Korelasi Arus Teknologi Bak Pisau Bermata Dua Bagi Para Remaja Desa
Derasnya laju teknologi seakan memberikan kontribusi negatif pada perkembangan remaja ditandai semakin marak remaja berprilaku diambang batas kewajaran.Â
Mengutip konsep teori Sigmund Preud teori gunung es, yang terlihat pada puncak gunung hanya kecil sepintas, ketika semakin digali kebawah kedasarnya semakin jelas permasalahannya.
Begitu juga konteks teknologi sekarang yang disikapi secara penyalahgunaan. Belum pandai berteknologi, sehingga budaya luar yang tak pantas untuk orang timur ditelan tanpa dikunyah merambah pada kalangan remaja.
Pendek kata remaja kita saat ini sangat rentan sebagai korban penyalahgunaan teknologi. Korban dari teknologi itu sendiri. Naiknya angka-angka kenakalan remaja buah hasil dari budaya filter yang jelas kurang bahkan tidak sama sekali.
Untuk itu teknologi secara tak langsung berkorelasi dengan perkembangan psikologi remaja. Realita prilaku remaja cenderung mengalami penurunan dari sudut pandang tata nilai yakni secara etika dan norma.

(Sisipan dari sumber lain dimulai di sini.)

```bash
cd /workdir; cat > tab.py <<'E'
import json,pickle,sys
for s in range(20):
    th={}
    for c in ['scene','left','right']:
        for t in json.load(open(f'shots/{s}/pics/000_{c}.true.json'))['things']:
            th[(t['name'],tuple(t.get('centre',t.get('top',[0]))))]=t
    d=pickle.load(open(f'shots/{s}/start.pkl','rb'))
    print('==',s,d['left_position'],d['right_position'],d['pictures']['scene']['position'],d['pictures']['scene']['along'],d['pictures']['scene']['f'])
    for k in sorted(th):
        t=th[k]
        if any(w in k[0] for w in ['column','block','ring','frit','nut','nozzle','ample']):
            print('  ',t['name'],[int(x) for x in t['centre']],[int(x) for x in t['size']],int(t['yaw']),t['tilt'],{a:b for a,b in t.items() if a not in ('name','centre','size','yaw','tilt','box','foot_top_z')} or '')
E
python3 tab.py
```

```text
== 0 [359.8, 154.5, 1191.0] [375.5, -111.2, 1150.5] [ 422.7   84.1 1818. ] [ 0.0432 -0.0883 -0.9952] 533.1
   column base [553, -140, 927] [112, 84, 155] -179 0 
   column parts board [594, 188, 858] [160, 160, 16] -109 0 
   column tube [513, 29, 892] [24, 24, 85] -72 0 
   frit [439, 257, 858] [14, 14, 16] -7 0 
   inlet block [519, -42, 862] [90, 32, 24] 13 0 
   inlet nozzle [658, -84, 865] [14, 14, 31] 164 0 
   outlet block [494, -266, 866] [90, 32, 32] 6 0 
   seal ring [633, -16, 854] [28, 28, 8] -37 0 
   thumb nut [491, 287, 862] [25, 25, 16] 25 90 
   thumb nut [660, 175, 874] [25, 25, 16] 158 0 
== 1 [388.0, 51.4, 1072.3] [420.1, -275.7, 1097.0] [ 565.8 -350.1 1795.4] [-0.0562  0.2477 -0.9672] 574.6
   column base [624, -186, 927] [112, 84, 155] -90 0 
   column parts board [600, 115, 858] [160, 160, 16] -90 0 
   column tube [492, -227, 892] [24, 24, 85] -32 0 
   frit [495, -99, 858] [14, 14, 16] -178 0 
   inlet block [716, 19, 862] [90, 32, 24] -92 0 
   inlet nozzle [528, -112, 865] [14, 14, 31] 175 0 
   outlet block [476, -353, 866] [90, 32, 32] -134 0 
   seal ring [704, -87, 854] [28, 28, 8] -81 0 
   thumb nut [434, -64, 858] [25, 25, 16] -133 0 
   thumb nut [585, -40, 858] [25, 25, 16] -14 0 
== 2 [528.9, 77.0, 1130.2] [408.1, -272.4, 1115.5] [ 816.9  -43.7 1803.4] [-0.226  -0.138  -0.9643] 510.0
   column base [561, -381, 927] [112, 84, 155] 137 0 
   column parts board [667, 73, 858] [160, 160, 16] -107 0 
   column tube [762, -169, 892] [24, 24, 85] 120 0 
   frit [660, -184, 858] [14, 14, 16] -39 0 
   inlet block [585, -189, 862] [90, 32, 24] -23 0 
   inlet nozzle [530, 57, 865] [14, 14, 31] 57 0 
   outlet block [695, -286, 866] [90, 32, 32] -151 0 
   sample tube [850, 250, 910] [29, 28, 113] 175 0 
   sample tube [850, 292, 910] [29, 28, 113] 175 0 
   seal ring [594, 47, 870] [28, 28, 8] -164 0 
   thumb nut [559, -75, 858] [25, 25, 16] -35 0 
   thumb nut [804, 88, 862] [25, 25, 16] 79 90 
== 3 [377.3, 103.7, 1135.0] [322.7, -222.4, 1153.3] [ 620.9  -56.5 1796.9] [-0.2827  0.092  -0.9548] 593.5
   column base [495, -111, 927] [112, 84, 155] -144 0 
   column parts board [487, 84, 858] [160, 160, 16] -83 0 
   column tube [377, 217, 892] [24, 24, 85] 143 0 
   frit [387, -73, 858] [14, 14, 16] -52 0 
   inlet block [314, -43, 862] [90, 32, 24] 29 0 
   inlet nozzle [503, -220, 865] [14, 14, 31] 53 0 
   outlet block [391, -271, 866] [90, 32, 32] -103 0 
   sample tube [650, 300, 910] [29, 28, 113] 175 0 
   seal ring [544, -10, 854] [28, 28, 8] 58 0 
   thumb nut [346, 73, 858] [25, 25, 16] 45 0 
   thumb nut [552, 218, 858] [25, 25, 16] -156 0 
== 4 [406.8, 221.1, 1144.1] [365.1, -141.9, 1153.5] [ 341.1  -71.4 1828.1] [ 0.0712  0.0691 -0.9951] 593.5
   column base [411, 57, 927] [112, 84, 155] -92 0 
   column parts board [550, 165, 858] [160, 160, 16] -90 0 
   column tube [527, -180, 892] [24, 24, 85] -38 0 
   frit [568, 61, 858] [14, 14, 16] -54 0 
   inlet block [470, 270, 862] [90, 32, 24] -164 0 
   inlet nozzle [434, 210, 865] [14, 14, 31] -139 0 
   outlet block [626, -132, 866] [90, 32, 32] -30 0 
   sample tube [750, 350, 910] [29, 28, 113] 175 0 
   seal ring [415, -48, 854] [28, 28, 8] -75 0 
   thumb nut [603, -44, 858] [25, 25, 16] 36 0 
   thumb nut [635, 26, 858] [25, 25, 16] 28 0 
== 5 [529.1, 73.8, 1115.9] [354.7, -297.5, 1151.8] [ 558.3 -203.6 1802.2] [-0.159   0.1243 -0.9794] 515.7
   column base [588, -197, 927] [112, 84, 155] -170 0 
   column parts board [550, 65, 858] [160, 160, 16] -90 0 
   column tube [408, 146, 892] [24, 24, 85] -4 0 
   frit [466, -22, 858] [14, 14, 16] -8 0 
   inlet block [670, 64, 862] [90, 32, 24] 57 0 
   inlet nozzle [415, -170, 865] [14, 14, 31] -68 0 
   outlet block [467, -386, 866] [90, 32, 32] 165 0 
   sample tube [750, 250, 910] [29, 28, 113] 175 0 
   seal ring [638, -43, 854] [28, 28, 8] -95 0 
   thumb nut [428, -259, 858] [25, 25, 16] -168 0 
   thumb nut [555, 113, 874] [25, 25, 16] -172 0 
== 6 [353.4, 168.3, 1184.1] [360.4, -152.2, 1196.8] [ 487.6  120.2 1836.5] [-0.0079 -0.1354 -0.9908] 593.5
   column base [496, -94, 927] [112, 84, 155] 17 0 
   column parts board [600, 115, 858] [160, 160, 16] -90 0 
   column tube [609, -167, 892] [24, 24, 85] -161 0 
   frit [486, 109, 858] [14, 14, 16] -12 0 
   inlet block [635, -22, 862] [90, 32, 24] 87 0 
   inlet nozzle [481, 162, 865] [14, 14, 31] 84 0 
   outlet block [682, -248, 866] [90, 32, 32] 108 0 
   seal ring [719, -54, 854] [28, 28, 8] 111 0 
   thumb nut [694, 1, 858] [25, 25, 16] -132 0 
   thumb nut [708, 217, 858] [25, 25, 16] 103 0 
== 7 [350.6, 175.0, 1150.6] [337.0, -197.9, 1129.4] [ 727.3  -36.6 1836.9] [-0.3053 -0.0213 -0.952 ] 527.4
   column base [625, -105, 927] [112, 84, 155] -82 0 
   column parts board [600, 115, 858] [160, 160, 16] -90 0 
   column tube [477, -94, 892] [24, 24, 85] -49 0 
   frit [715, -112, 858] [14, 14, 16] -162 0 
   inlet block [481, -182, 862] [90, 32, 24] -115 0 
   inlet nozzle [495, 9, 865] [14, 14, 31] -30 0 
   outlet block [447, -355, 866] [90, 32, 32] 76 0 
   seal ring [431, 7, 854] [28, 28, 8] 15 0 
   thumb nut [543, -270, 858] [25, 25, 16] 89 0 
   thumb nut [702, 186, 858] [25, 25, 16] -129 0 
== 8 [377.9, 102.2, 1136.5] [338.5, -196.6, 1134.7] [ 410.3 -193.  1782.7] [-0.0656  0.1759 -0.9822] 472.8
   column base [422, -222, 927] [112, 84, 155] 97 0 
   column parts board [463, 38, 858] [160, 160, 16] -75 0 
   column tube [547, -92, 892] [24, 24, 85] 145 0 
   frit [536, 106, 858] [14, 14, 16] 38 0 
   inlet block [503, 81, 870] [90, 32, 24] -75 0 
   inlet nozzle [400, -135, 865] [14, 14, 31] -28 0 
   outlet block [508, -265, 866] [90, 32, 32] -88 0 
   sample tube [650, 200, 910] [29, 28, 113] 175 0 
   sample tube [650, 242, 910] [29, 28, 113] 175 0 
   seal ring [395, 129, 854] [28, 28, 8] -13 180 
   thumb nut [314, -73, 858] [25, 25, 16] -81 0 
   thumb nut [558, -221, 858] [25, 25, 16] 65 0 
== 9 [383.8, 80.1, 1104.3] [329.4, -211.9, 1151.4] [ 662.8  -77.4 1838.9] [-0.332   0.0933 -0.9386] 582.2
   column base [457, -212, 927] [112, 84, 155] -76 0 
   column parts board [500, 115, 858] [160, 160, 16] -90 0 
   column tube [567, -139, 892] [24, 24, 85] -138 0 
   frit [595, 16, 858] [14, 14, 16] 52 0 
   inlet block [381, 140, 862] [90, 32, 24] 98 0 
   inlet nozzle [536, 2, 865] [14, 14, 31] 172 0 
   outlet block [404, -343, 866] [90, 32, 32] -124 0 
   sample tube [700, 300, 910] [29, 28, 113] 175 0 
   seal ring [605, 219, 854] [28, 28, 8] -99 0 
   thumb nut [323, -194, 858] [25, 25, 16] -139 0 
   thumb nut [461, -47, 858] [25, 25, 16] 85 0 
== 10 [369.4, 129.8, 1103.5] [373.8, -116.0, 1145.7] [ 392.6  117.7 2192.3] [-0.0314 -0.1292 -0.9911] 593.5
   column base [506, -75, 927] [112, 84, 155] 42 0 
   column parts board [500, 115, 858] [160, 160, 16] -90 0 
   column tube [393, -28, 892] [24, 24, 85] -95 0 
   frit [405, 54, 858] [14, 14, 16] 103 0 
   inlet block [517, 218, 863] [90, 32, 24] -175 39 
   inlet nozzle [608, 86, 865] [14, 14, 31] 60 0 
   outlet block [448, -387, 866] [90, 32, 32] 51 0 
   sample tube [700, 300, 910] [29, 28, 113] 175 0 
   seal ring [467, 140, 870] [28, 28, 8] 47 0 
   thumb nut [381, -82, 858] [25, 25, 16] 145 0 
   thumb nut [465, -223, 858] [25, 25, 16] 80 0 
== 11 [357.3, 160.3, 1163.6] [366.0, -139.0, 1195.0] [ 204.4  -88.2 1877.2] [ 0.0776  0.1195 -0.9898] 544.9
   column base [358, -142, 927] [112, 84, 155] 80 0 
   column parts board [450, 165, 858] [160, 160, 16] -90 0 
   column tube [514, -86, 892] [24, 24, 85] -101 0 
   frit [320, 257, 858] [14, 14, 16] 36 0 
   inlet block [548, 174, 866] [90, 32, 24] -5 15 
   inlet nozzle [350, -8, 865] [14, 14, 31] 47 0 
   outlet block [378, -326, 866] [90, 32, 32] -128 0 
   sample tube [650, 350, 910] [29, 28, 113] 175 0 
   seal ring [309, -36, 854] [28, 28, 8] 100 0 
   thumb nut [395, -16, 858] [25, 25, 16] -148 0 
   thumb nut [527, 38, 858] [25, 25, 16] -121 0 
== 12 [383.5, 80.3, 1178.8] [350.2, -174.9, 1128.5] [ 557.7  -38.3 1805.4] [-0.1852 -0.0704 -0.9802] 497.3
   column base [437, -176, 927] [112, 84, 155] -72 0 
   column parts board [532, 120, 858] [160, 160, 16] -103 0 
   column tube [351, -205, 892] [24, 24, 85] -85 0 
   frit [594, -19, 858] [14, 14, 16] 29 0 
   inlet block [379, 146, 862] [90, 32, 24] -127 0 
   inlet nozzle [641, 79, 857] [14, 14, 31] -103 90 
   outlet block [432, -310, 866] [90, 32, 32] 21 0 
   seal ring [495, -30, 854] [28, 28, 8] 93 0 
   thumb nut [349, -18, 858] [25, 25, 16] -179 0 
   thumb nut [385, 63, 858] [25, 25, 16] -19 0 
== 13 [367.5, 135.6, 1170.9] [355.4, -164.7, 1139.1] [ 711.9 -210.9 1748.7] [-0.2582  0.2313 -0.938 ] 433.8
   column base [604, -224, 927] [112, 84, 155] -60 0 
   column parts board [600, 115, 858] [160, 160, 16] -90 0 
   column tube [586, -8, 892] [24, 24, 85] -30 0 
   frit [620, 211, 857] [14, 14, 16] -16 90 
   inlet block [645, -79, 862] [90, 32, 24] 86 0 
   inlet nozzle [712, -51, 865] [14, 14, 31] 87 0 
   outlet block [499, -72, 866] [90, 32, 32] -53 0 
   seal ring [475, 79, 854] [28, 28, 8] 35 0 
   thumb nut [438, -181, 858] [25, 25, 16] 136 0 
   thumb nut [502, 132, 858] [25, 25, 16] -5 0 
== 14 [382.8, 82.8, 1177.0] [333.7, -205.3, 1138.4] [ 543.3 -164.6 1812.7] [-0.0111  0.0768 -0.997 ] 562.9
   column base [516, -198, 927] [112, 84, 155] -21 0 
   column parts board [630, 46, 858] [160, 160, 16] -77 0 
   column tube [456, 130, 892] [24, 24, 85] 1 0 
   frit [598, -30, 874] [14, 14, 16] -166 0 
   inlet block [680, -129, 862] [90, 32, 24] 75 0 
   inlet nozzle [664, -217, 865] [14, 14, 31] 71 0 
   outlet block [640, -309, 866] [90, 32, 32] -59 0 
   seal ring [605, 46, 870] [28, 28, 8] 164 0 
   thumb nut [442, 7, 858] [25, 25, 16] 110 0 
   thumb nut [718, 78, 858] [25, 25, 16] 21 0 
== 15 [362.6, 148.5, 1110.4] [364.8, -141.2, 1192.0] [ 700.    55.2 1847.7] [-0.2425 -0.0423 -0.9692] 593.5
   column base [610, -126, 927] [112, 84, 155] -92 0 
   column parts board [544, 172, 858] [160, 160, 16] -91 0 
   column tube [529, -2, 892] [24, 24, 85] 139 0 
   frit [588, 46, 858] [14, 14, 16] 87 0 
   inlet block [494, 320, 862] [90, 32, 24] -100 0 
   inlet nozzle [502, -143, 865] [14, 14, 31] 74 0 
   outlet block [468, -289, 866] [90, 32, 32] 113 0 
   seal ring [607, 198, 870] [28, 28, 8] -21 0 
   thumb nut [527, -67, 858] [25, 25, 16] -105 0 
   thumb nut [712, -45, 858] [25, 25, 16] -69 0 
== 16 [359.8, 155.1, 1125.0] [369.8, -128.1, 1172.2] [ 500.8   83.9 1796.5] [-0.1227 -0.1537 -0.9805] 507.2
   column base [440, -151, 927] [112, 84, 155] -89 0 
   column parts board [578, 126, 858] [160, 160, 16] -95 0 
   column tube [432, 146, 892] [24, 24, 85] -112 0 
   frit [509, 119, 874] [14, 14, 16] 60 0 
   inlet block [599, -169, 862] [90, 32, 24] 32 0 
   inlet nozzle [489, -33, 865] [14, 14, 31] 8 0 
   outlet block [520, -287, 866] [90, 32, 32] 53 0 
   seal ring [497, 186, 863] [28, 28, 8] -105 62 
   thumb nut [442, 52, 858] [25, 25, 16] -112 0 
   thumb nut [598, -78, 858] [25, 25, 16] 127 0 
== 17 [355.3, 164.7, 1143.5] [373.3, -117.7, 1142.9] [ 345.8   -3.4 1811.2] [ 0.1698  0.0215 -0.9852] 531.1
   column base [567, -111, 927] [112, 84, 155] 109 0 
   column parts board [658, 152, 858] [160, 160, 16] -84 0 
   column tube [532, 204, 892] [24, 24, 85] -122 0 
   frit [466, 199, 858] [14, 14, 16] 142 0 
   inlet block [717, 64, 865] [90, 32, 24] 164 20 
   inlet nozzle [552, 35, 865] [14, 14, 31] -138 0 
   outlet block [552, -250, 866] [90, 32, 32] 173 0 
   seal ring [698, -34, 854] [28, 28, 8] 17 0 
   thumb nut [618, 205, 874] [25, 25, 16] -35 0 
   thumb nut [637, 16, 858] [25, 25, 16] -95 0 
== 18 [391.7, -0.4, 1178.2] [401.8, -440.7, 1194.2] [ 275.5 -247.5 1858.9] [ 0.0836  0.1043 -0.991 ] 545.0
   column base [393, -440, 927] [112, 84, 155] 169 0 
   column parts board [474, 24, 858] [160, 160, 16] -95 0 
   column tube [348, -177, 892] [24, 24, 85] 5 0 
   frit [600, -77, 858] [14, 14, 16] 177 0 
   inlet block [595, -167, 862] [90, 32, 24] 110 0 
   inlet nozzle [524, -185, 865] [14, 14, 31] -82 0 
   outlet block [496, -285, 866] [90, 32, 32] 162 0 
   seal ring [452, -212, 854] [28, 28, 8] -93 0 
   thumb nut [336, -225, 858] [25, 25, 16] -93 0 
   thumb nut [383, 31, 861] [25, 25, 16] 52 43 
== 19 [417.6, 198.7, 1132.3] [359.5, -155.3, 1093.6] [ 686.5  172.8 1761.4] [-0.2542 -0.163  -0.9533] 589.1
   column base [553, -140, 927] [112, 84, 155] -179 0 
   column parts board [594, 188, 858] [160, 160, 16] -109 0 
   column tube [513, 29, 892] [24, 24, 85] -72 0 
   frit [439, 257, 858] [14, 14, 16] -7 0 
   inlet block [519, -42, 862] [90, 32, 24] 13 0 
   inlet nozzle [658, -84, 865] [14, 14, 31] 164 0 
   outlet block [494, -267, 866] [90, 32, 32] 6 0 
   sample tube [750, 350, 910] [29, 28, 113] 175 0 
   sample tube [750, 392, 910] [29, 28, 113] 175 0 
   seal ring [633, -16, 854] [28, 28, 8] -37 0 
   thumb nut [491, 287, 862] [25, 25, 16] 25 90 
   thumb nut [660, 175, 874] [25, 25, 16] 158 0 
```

Perubahan perilaku yang selama ini identik pada wilayah perkotaan telah menyasar ke perkampungan, termasuk tempat penulid. Yang selama ini kental akan budi pekerti luhur, taat budaya dan sebagainya. Justru perubahan cara pandang remaja pedesaan tambah jauh berantakan.
Berangkat dari problem inilah bisa jadi ada keterkaitan teknologi dengan tingginya Jamur (janda dibawah umur). Pernikahan dini, hamil diluar nikah bukan barang aib, pelecehan seksual remaja kampung, dan pergeseran sisi-sisi lainnya. Dampak yang tidak bisa dihindarkan. Dan mesti menjadi kecemasan bersama, jangan-jangan lost generation benar akan terjadi.
Teknlogi bak pisau bermata dua, satu sisi memberikan kebaikan, disisi lain memberikan keburukan. Artinya daya filter remaja kita yang masih tergolong lemah. Lemah membedakan mana yang baik dan buruk, Â yang berbahaya untuk ditiru dan yang tidak.
Kembali pada fenomena Jamur serta marak pernikahan dini. Secara kultur, pernikahan dini sudah ada pernah dari zaman nenek moyang loh. Telah dikenal dengan sistem perjodohan seperti kisah cerita pada Siti Nurbaya.
Siapa yang sudah dianggap telah pantas, juga terkadang telah dipersiapkan oleh para tetua, bedanya pada fenomena Jamur sekarang, pada sisi pernikah dini lebih awet status perkawinannya. Mungkin, zaman dulu adat budaya pedoman ikatan sakral, versiku. Atau akses informasi dulu tidak segamplang pada saat ini. Tabu atau aib hal-hal yang bersifat gituan?